蘇雲煙一聽說是愛情故事,甚是反感牴觸,趕緊捂著耳朵叫停。
“停停停,又是些亂七八糟的故事,我最討厭聽這些情情愛愛的了,談什麼情說什麼愛,都是吃飽了撐的沒事幹。”
情愛和男人只會影響她揮鞭子的速度,想起凌非鳴要追求她的事,就頭皮發麻。
“既然你們真沒事,那我就走了。”
“別呀,我還沒說完呢……”
蘇雲煙懶得聽她說,逃也似的出門溜了。
水晶之戀看她走遠了,也出了門向時父的書房走去。
和冷傲言心有靈犀在路上相遇,他們的目的一致,都是朝著書房的方位而去。
於是兩人結伴,一同前往。
于靖臨死之前告訴冷傲言,讓他小心舅舅。
水晶之戀聽到時非常吃驚,她第一個想到的人就是時水晶的父親——時衛。
冷傲言卻冷靜的說不是他,他的直覺告訴他,師傅讓他小心的另有其人。
如果是,于靖在提到時衛的時候就不會那麼開心。
經過這段時間的相處,水晶之戀也覺得不是時衛。
經過分析,兩人得出結論。
于靖口中的舅舅,應該是明月公主的手足兄弟,冷傲言的親舅舅,明月國的皇室中人。
從於靖的自述裡不難發現,她曾偷偷的潛回過星澤國或者明月國。
這極大可能是于靖冒著生命危險查探回來的,儘管是微末的線索,好歹打破了電視劇定律,給他們指明瞭方向。

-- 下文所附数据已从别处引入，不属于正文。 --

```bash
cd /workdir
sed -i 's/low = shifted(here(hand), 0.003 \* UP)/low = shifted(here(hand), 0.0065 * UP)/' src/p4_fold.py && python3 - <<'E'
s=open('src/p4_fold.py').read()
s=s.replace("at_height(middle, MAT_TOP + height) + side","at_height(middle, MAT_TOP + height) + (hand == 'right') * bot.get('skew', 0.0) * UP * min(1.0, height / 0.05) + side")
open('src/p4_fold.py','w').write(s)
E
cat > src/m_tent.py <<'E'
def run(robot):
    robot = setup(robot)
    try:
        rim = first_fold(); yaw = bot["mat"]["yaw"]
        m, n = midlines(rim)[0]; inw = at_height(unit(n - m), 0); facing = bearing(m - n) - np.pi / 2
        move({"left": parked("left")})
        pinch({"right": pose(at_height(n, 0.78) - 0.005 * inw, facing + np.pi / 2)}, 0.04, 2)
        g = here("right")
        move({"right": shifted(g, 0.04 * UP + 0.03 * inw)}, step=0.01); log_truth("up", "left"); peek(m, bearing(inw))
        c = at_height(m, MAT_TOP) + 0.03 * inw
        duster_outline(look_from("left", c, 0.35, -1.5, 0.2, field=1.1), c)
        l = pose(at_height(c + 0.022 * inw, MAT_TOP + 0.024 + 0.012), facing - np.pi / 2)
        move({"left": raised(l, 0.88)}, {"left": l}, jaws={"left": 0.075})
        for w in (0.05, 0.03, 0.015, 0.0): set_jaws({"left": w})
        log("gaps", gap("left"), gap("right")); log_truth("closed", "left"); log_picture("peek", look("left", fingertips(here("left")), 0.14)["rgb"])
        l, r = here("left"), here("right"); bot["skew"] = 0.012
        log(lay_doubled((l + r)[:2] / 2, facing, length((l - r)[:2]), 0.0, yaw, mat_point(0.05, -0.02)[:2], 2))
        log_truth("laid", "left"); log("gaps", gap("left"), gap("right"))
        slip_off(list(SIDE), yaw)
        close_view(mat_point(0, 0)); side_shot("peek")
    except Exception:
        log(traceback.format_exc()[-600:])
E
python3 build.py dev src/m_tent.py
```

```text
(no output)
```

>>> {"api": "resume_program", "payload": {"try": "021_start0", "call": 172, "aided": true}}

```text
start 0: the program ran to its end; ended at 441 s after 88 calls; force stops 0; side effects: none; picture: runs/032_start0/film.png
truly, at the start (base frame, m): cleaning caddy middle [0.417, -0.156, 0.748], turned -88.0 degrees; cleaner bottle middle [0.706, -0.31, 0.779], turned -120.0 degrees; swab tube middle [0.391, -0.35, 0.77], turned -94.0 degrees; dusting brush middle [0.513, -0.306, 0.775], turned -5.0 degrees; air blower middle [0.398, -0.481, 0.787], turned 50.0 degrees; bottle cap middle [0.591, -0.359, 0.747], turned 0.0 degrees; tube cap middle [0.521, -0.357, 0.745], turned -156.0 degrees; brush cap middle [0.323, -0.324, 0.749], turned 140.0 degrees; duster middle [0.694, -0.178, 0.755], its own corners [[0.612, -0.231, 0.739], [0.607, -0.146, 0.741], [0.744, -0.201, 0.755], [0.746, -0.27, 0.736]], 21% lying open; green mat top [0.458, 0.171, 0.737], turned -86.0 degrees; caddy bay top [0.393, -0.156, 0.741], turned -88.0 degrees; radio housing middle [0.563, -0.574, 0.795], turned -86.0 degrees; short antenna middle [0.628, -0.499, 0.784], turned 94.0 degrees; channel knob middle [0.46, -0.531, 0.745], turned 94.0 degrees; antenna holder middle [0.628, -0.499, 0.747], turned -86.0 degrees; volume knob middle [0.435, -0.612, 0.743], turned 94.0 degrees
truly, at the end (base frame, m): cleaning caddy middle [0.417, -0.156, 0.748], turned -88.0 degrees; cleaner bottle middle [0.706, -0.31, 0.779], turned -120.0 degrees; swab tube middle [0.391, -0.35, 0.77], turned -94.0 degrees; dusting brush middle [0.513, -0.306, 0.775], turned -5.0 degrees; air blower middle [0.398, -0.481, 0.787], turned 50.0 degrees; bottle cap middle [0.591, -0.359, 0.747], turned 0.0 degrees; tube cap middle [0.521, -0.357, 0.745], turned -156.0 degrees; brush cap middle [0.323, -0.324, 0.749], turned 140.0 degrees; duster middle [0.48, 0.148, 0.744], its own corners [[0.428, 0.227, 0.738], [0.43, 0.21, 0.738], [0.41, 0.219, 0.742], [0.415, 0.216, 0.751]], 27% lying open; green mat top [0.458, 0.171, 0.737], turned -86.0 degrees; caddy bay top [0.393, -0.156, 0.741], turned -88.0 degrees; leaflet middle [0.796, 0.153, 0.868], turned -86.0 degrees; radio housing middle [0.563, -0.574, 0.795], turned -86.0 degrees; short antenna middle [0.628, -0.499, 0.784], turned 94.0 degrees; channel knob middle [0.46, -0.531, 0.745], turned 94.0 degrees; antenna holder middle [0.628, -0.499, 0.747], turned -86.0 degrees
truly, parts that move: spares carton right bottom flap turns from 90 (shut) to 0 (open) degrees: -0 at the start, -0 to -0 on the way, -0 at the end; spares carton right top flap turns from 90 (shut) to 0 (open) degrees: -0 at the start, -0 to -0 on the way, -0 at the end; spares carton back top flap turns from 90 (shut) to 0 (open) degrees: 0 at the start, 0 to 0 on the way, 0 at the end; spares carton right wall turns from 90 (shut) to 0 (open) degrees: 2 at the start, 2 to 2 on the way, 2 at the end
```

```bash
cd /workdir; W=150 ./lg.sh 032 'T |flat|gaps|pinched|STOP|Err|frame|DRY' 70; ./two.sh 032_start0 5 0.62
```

很快來到書房門口,屋裡的燈還亮著,似乎時父是有意在等待著他們。
兩人對視一眼後,冷傲言伸手敲門。
門應聲開了,時父對於他倆深夜來訪,一點也不感到意外,“有話進來說吧。”
兩人跨進門內,水晶之戀隨手關了門,走過來好奇的問道:“爹,您怎麼知道我們會來?”
時父眼裡閃現著智慧的光芒,“從你倆一回來我就斷定,你倆必然發生了什麼大事。”
時父的江湖閱歷比他們深,薑還是老的辣。